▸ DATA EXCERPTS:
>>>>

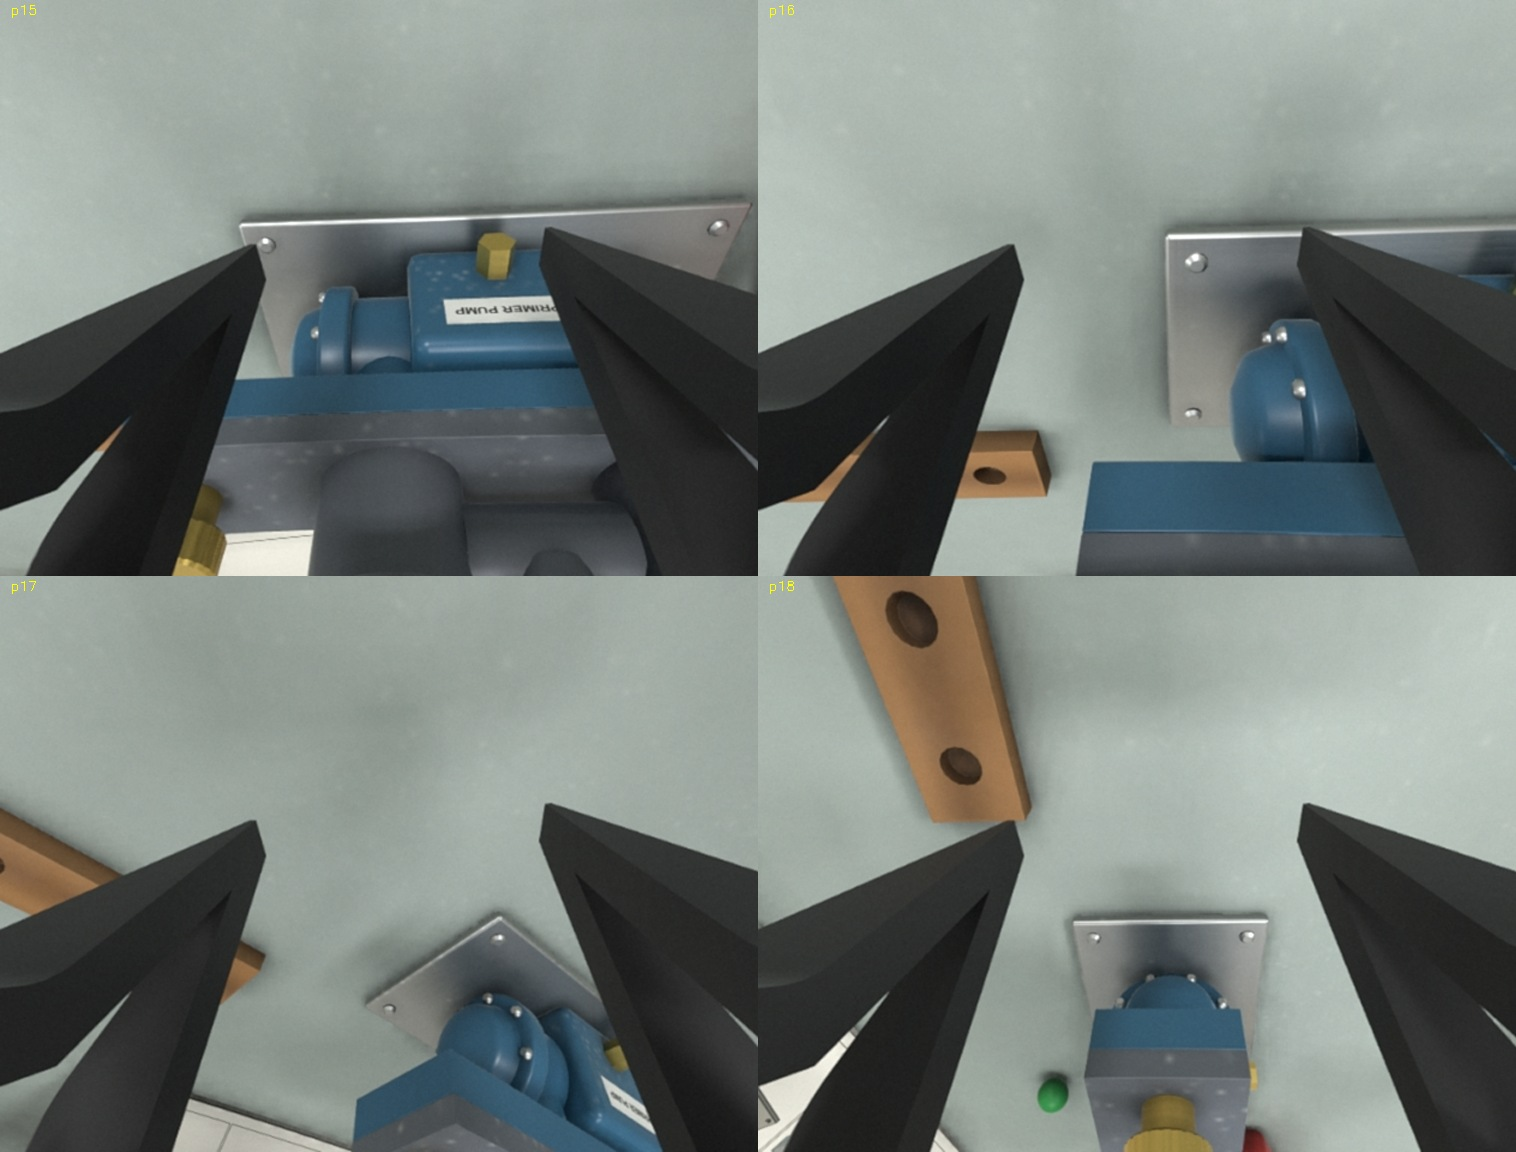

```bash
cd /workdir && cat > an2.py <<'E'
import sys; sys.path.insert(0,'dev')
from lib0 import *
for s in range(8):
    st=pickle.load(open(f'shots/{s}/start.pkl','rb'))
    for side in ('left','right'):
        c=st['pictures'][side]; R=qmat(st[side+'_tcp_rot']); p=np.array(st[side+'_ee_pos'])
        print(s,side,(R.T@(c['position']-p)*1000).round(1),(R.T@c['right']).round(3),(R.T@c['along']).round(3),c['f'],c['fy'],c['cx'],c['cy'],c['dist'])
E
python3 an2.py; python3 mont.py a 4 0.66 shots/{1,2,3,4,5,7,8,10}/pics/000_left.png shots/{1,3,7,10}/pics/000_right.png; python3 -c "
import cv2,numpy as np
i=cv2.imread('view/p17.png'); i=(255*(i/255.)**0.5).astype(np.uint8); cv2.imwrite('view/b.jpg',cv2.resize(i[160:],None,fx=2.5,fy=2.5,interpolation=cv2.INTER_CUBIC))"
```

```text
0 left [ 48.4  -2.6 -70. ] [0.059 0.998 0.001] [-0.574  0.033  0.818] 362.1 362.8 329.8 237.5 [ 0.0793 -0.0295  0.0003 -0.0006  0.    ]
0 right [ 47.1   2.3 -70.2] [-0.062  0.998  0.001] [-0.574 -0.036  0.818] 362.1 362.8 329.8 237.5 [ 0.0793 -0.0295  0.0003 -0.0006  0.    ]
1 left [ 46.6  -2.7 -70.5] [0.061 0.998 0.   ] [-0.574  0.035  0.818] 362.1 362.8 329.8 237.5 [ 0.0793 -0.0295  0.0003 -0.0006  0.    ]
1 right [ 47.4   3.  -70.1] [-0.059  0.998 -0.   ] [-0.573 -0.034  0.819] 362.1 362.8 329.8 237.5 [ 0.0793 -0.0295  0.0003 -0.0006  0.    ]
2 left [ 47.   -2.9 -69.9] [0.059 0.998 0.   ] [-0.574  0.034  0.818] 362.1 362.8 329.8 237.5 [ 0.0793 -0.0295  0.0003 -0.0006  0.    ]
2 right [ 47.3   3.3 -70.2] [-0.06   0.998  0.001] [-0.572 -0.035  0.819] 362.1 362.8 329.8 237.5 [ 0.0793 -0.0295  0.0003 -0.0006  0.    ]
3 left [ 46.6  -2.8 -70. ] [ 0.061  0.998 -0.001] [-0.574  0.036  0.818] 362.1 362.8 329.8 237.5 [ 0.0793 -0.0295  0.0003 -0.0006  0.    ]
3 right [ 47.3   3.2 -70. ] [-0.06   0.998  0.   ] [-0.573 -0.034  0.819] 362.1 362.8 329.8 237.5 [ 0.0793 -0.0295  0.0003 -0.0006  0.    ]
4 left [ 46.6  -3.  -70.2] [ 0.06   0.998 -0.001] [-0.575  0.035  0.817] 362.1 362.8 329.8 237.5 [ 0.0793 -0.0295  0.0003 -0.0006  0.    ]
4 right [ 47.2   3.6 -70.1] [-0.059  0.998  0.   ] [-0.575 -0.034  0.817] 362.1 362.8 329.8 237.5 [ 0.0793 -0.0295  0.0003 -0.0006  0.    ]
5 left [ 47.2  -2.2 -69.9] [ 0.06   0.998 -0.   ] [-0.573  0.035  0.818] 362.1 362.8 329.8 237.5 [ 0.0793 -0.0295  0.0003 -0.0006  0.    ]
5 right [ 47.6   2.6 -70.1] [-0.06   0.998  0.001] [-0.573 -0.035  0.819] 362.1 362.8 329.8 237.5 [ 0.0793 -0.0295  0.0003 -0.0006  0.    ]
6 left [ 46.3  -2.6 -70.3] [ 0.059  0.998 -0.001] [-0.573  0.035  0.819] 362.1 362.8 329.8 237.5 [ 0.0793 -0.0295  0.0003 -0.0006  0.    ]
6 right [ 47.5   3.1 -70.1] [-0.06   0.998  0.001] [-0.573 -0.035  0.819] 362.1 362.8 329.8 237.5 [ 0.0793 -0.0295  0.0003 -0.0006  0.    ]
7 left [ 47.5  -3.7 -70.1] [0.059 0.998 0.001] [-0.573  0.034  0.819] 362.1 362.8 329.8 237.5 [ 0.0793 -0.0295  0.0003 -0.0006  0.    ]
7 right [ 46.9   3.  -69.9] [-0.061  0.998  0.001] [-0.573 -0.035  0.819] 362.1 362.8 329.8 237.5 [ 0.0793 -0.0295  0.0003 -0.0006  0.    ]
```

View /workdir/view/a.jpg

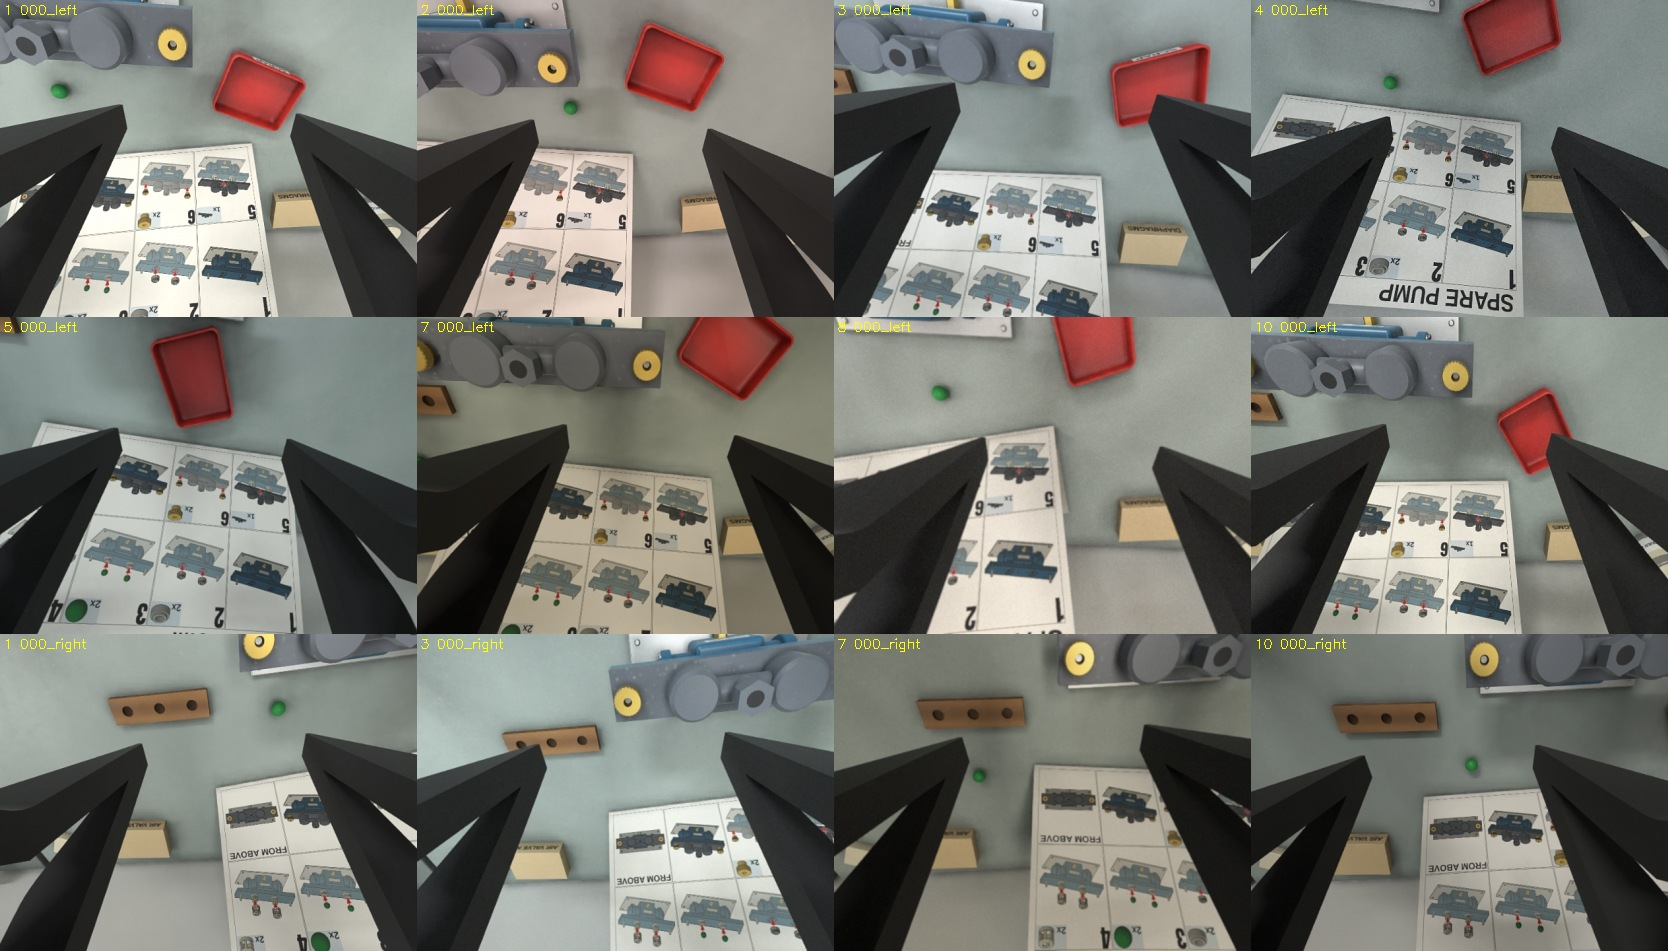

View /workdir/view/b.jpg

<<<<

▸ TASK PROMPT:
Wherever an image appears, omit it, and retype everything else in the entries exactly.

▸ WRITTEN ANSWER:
```bash
cd /workdir && cat > an2.py <<'E'
import sys; sys.path.insert(0,'dev')
from lib0 import *
for s in range(8):
    st=pickle.load(open(f'shots/{s}/start.pkl','rb'))
    for side in ('left','right'):
        c=st['pictures'][side]; R=qmat(st[side+'_tcp_rot']); p=np.array(st[side+'_ee_pos'])
        print(s,side,(R.T@(c['position']-p)*1000).round(1),(R.T@c['right']).round(3),(R.T@c['along']).round(3),c['f'],c['fy'],c['cx'],c['cy'],c['dist'])
E
python3 an2.py; python3 mont.py a 4 0.66 shots/{1,2,3,4,5,7,8,10}/pics/000_left.png shots/{1,3,7,10}/pics/000_right.png; python3 -c "
import cv2,numpy as np
i=cv2.imread('view/p17.png'); i=(255*(i/255.)**0.5).astype(np.uint8); cv2.imwrite('view/b.jpg',cv2.resize(i[160:],None,fx=2.5,fy=2.5,interpolation=cv2.INTER_CUBIC))"
```

```text
0 left [ 48.4  -2.6 -70. ] [0.059 0.998 0.001] [-0.574  0.033  0.818] 362.1 362.8 329.8 237.5 [ 0.0793 -0.0295  0.0003 -0.0006  0.    ]
0 right [ 47.1   2.3 -70.2] [-0.062  0.998  0.001] [-0.574 -0.036  0.818] 362.1 362.8 329.8 237.5 [ 0.0793 -0.0295  0.0003 -0.0006  0.    ]
1 left [ 46.6  -2.7 -70.5] [0.061 0.998 0.   ] [-0.574  0.035  0.818] 362.1 362.8 329.8 237.5 [ 0.0793 -0.0295  0.0003 -0.0006  0.    ]
1 right [ 47.4   3.  -70.1] [-0.059  0.998 -0.   ] [-0.573 -0.034  0.819] 362.1 362.8 329.8 237.5 [ 0.0793 -0.0295  0.0003 -0.0006  0.    ]
2 left [ 47.   -2.9 -69.9] [0.059 0.998 0.   ] [-0.574  0.034  0.818] 362.1 362.8 329.8 237.5 [ 0.0793 -0.0295  0.0003 -0.0006  0.    ]
2 right [ 47.3   3.3 -70.2] [-0.06   0.998  0.001] [-0.572 -0.035  0.819] 362.1 362.8 329.8 237.5 [ 0.0793 -0.0295  0.0003 -0.0006  0.    ]
3 left [ 46.6  -2.8 -70. ] [ 0.061  0.998 -0.001] [-0.574  0.036  0.818] 362.1 362.8 329.8 237.5 [ 0.0793 -0.0295  0.0003 -0.0006  0.    ]
3 right [ 47.3   3.2 -70. ] [-0.06   0.998  0.   ] [-0.573 -0.034  0.819] 362.1 362.8 329.8 237.5 [ 0.0793 -0.0295  0.0003 -0.0006  0.    ]
4 left [ 46.6  -3.  -70.2] [ 0.06   0.998 -0.001] [-0.575  0.035  0.817] 362.1 362.8 329.8 237.5 [ 0.0793 -0.0295  0.0003 -0.0006  0.    ]
4 right [ 47.2   3.6 -70.1] [-0.059  0.998  0.   ] [-0.575 -0.034  0.817] 362.1 362.8 329.8 237.5 [ 0.0793 -0.0295  0.0003 -0.0006  0.    ]
5 left [ 47.2  -2.2 -69.9] [ 0.06   0.998 -0.   ] [-0.573  0.035  0.818] 362.1 362.8 329.8 237.5 [ 0.0793 -0.0295  0.0003 -0.0006  0.    ]
5 right [ 47.6   2.6 -70.1] [-0.06   0.998  0.001] [-0.573 -0.035  0.819] 362.1 362.8 329.8 237.5 [ 0.0793 -0.0295  0.0003 -0.0006  0.    ]
6 left [ 46.3  -2.6 -70.3] [ 0.059  0.998 -0.001] [-0.573  0.035  0.819] 362.1 362.8 329.8 237.5 [ 0.0793 -0.0295  0.0003 -0.0006  0.    ]
6 right [ 47.5   3.1 -70.1] [-0.06   0.998  0.001] [-0.573 -0.035  0.819] 362.1 362.8 329.8 237.5 [ 0.0793 -0.0295  0.0003 -0.0006  0.    ]
7 left [ 47.5  -3.7 -70.1] [0.059 0.998 0.001] [-0.573  0.034  0.819] 362.1 362.8 329.8 237.5 [ 0.0793 -0.0295  0.0003 -0.0006  0.    ]
7 right [ 46.9   3.  -69.9] [-0.061  0.998  0.001] [-0.573 -0.035  0.819] 362.1 362.8 329.8 237.5 [ 0.0793 -0.0295  0.0003 -0.0006  0.    ]
```

View /workdir/view/a.jpg


View /workdir/view/b.jpg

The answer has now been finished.